REPUBLIKA.CO.ID, JAKARTA -- Kasus pemerkosaan mahasiswi Universitas Gadjah Mada (UGM) tengah menjadi polemik di masyarakat. Kepolisian yang mengatasi kasus ini pun mengungkap sulitnya menangani kasus pemerkosaan.
"Kasus pemerkosaan ini jarang sekali ada saksi, itu pertama. Kalau kasusnya sudah agak lama, alat buktinya juga susah untuk didapatkan," ujar Kepala Divisi Hubungan Masyarakat Polri Inspektur Jenderal Polisi Setyo Wasisto di Markas Besar Polri, Jakarta, Selasa (13/11).

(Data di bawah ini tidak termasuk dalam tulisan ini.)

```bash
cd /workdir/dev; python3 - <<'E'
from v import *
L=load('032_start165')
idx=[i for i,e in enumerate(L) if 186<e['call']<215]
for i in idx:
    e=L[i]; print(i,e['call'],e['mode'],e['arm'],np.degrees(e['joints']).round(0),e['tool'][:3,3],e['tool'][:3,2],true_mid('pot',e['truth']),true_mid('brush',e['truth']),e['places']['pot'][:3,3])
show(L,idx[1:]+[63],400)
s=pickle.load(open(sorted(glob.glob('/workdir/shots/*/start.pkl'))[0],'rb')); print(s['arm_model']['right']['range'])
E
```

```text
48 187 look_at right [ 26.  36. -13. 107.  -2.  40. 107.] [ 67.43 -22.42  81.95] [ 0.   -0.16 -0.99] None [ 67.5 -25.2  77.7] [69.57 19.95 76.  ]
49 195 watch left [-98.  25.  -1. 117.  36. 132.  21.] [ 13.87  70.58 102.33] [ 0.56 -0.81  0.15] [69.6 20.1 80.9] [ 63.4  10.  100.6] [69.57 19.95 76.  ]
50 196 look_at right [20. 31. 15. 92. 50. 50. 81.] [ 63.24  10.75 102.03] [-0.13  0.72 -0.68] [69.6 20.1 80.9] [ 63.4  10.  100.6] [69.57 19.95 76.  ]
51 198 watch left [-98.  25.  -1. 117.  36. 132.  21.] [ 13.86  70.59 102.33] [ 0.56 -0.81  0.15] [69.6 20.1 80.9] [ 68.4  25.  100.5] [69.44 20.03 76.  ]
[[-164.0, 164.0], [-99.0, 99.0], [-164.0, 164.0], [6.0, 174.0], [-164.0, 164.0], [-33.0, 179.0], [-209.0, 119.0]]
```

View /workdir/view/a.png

Adapun, jelas Setyo, yang merupakan alat bukti misalnya cairan tuhuh, luka-luka, maupun kerusakan barang atau pakaian. Oleh sebab itu, kecepatan olah tempat kejadian perkara (TKP) sangat diperlukan. Semakin cepat suatu kasus pemerkosaan dilaporkan, semakin cepat pula polisi mengusut kasus tersebut.
Kendati demikian, batas waktu pemerkosaan untuk diusut, menurut Setyo terbilang panjang. Meski sudah terjadi bertahun-tahun, kasus pemerkosaan masih tetap dapat diusut.
"Ada batas waktunya sejak kejadian sampai 12 tahun. Kalau dilaporkan 3-6 tahun masih boleh (diusut)," kata Setyo.
Terkait kasus pemerkosaan mahasiswi UGM ini, Setyo menyampaikan, Polri pun masih melakukan pemeriksaan terhadap sejumlah pihak. Setyo mengatakan, kepolisian bakal mengusut kasus ini hingga tuntas.
Kasus pemerkosaan ini diketahui saat lembaga pers UGM, Balairungpress mengungkapkan cerita mahasiswi bernama samaran Agni. Agni mengaku diperkosa oleh HS pada saat kegiatan Kuliah Kerja Nyata (KKN) di Pulau Seram, Desember 2017 silam.